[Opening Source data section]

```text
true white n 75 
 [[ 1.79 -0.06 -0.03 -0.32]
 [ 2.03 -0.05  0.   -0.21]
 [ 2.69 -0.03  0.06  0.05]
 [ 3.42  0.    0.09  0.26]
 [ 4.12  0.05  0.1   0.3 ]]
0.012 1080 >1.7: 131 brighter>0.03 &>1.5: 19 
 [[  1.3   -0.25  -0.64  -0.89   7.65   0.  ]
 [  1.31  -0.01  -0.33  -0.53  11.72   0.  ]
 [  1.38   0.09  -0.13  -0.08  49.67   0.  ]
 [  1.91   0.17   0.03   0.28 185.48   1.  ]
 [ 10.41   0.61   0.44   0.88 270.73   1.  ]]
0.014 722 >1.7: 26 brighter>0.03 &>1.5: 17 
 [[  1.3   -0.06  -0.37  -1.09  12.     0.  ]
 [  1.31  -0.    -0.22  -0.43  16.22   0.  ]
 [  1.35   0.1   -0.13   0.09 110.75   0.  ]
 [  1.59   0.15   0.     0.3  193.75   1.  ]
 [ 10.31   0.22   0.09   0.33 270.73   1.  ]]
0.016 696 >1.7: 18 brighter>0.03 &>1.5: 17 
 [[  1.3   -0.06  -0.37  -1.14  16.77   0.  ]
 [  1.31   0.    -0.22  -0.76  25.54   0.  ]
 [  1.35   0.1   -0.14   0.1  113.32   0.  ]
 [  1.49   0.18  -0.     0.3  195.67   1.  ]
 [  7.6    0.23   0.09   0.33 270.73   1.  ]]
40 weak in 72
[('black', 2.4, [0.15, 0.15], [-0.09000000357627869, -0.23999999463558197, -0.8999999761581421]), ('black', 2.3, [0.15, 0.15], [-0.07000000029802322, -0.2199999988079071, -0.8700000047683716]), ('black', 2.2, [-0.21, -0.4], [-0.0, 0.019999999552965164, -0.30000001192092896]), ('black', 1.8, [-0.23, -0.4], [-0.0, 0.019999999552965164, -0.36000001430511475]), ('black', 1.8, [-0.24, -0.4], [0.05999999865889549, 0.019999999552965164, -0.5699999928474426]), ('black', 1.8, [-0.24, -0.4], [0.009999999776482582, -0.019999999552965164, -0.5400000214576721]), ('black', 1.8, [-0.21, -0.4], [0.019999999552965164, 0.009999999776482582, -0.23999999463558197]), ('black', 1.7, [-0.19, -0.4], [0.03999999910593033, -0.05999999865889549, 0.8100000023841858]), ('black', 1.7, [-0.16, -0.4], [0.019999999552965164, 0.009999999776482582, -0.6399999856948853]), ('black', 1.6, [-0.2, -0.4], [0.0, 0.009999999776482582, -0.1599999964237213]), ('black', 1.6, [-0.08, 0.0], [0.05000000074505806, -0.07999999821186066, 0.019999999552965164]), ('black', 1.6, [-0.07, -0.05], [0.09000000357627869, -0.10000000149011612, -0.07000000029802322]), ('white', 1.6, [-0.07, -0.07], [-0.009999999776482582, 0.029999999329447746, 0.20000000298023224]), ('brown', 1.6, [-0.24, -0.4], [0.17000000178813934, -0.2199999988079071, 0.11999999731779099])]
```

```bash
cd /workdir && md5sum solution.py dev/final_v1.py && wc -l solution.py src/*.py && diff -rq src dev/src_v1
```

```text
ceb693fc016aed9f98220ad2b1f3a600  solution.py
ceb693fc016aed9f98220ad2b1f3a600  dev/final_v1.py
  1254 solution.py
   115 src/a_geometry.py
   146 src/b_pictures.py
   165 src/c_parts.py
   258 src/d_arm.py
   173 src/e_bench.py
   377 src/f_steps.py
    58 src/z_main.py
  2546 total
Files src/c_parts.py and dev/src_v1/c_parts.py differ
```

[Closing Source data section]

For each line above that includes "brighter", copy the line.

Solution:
0.012 1080 >1.7: 131 brighter>0.03 &>1.5: 19 
0.014 722 >1.7: 26 brighter>0.03 &>1.5: 17 
0.016 696 >1.7: 18 brighter>0.03 &>1.5: 17 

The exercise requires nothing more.